От этих ли трав, от деревенского воздуха или от того, что ночи в августе стали темнее и дольше. Катерина мало-помалу начала успокаиваться. Сон ее сделался крепким, и как на фотобумаге проступают очертания человеческого лица, так и Саня стал постепенно узнавать в этой отрешенной от всего женщине свою возлюбленную, к которой стремился всю жизнь. Однако ж самому ему становилось все хуже. Болезнь снова стала стремительно развиваться, и осенью у него пошла горлом кровь. Козетта хотела везти его к врачу, но он отказался, сказав, что это скоро пройдет, уверяя себя, что еще до весны у него есть время. В ноябре она повезла его в Москву. Несколько дней его не брали в больницу, требовали каких-то справок, потом все-таки положили. Пробовали разные лекарства, пытаясь оттянуть печальный исход, – ничто не помогало.

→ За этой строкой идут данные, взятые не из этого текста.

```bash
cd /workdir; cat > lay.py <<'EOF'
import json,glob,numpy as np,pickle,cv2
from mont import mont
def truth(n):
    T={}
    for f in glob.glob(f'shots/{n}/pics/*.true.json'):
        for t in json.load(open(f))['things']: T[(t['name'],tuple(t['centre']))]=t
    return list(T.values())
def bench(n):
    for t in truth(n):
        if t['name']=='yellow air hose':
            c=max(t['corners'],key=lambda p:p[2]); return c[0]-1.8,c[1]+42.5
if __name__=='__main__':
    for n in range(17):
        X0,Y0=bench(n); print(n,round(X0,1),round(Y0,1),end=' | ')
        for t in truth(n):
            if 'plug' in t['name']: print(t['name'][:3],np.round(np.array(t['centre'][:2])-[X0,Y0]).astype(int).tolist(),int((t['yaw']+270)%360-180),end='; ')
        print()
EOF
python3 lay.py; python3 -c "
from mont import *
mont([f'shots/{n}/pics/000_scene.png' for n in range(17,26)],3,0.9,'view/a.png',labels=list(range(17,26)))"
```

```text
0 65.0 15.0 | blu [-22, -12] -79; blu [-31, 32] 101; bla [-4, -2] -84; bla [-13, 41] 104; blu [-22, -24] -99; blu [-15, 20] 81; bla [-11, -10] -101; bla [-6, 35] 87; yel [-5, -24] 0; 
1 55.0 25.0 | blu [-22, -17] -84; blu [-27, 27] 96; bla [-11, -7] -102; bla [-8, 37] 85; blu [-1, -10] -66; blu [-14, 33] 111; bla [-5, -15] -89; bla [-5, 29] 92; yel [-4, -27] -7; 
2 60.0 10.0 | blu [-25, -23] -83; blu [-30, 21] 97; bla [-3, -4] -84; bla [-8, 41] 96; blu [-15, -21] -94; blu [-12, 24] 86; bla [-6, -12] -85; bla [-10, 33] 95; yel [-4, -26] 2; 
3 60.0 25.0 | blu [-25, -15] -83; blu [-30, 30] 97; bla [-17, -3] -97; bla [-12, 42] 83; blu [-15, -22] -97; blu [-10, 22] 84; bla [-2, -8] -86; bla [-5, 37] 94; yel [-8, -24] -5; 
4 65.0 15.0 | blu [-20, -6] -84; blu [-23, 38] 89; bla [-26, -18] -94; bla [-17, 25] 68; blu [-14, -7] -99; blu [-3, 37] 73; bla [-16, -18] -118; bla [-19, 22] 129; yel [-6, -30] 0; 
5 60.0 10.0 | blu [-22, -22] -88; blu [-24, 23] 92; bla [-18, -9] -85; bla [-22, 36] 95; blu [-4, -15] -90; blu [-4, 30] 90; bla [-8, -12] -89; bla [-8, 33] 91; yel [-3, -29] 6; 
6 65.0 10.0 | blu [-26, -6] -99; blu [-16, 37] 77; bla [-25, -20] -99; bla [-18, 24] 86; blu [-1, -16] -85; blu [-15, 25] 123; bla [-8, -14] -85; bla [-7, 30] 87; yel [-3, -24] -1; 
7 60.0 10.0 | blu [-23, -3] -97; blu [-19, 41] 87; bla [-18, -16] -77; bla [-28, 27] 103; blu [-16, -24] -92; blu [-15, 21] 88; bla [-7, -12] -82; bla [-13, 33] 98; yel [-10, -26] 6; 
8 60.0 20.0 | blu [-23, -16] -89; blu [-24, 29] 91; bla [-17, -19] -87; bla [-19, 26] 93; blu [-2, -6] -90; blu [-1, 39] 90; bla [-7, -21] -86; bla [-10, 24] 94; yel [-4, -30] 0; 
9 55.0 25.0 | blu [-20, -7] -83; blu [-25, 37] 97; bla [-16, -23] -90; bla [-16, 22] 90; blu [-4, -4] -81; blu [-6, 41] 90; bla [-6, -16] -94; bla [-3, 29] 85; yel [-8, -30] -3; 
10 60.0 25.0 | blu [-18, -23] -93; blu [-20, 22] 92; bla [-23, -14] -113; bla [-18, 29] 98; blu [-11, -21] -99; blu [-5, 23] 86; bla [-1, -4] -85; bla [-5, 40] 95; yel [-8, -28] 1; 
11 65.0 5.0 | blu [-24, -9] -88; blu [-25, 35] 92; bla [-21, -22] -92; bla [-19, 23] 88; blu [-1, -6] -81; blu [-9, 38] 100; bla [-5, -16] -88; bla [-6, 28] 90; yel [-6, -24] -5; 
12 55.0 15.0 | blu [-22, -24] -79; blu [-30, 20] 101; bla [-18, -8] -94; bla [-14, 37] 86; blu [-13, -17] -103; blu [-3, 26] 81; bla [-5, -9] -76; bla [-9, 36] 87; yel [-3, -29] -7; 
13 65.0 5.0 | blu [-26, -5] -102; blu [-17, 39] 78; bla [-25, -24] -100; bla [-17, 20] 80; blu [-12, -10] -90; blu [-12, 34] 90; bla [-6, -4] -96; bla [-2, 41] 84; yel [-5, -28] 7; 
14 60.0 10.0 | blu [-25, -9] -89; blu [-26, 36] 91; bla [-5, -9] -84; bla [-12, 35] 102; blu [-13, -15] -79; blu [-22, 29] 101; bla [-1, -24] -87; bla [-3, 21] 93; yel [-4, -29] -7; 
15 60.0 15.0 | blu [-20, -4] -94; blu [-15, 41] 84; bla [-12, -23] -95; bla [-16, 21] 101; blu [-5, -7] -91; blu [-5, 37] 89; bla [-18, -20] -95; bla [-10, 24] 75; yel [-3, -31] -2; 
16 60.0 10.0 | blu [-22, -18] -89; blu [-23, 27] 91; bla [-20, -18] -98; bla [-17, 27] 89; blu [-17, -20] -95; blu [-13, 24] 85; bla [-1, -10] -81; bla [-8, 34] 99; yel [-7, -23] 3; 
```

Последние дни он был в совершенном бреду и говорил, что хочет вернуться обратно в забайкальскую степь, звал воспитательницу Ларису Михайловну и просил, чтобы ему принесли гречневой каши с молоком. Когда же его затуманенный взгляд натыкался на сидевшую рядом женщину с красными от бессонницы глазами, он умолял ее уехать и говорил, что Бог рассудил ему умереть в девятнадцать лет и никто не имел права вмешиваться в этот замысел, что он не желал видеть того, что произошло с близкими ему людьми и его страной в эти десять лет, и что мир, быть может, еще пожалеет, что Господь не призвал его к себе в тот год, когда было назначено, и дал отсрочку, как жалеет теперь он, Тезкин, об этих прожитых годах. И что последние времена скоро все равно настанут и никакие праведники и молитвенники не удержат мир от падения в бездну, но бояться этого не надо – не надо страшиться Божьего Суда, ибо там будут не осуждать, но разбираться, нет правых и виноватых, кроме одного человека, которому никогда не простится то, что он сделал… Дальше речь несчастного стала совсем бессвязной, он произносил отдельные слова, просил пить, и только перед самой кончиной сознание его прояснилось, и он узнал свою мать, братьев, Голдовского и Катю.